SIFMA and the other lobbying firms listed earlier also twisted some survey results to buttress their pre-established position against proposed DOL regulations that require brokers and insurance agents to act as fiduciaries (as registered investment advisers already do). The anti-fiduciary forces said the regulations would be “prohibitively expensive,” and “will make it impossible to offer quality services to low- and middle-income customers.” That is not true.
Instead, financial service industry reps have indicated they favor the fiduciary standard according to findings of the 2015 fi360 Fiduciary Standard Survey. Here is what was found:
“The survey’s results flatly refute the implication that it costs more to work with an adviser who puts the investor first, or that smaller investors would be shut out of the market for fiduciary advice. Does it cost investors more to work with a fiduciary? No, according to financial intermediaries working with client investors every day. In fact, survey participants say the opposite is true – that operating under the higher standard saves clients’ money. They say the fiduciary standard does not cost investors more, or reduce product or service choice, or price some investors out of the market for investment advice compared to a broker operating under the less stringent suitability standard.”
This survey comes after the SEC staff in 2011 recommended that the fiduciary standard be extended to brokers. In 2014 the SEC’s Investor Advisory Committee said it believed “that personalized investment advice to retail customers should be governed by a fiduciary duty, regardless of whether that advice is provided by an investment adviser or a broker-dealer.”
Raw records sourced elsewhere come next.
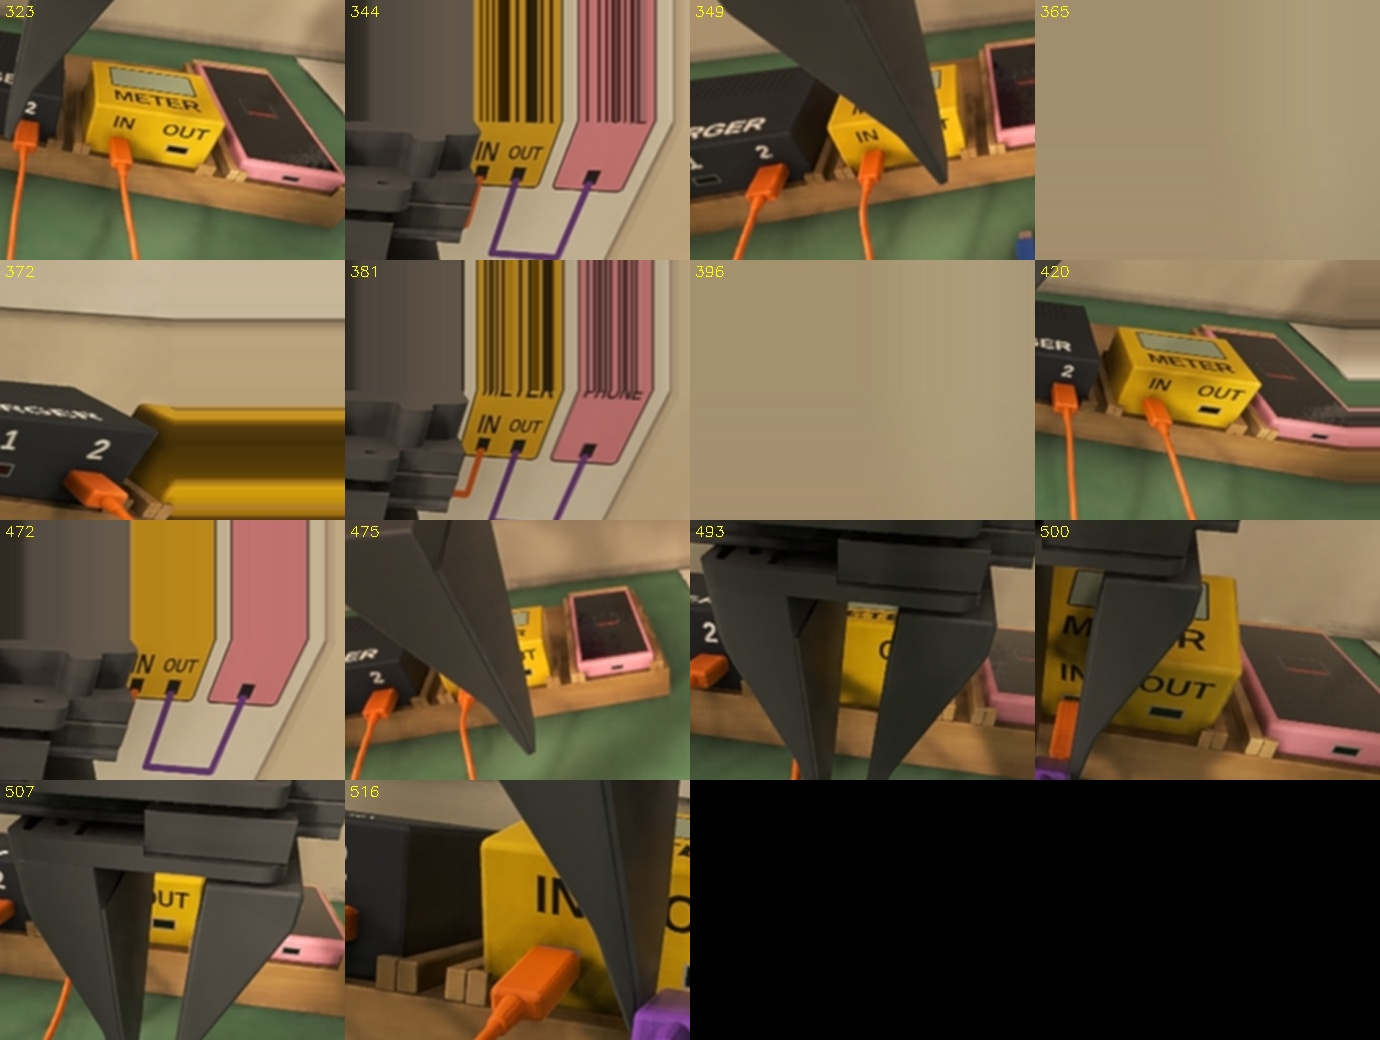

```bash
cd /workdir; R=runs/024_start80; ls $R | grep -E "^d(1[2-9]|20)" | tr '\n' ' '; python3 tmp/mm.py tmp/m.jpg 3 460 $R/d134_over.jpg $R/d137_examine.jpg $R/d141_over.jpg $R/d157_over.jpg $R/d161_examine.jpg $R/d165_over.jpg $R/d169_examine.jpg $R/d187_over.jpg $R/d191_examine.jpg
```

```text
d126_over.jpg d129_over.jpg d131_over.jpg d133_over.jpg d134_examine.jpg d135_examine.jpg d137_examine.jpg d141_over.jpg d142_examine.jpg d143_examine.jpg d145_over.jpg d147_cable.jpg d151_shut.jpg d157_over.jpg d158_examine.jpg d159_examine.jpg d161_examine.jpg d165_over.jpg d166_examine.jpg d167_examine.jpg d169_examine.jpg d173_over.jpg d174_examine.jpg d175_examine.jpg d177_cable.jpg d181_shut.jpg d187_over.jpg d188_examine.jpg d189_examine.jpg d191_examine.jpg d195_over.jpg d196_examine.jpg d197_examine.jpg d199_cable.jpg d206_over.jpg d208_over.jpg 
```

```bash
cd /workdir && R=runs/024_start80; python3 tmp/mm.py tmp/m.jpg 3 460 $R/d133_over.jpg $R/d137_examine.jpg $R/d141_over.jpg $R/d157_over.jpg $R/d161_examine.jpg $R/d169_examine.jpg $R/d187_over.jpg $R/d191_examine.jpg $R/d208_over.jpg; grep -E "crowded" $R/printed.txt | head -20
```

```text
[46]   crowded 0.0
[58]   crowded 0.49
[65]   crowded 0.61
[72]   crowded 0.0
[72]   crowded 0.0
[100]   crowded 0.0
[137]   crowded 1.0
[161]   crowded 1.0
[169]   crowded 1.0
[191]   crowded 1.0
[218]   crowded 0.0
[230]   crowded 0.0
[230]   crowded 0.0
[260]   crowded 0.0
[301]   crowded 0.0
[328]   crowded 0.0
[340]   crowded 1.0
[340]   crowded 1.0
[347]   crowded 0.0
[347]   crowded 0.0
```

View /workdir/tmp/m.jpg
Predictably, the Republican leadership, under the direction of House Speaker Paul Ryan, has come out against the DOL fiduciary proposal under the falsehood that giving honest advice would somehow disenfranchise investors with small portfolios.
The reality is that investors with small portfolios pay higher fees than investors with large portfolios, so they are a more profitable segment of the financial services customer base. And since many small investors are less informed, they can also be more easily manipulated into buying more expensive, inappropriate products.
In short, opposing the DOL’s fiduciary standard in any form is aimed at maintaining financial services industry profits. Just as the industry ignores the current retirement crisis, it pushes to maintain its outdated sales model at the expense of less informed investors and 401(k) providers. Yet for the lobbyists and the political liaison executive at the corporate headquarters of major financial and insurance firms, it’s just another day at the office.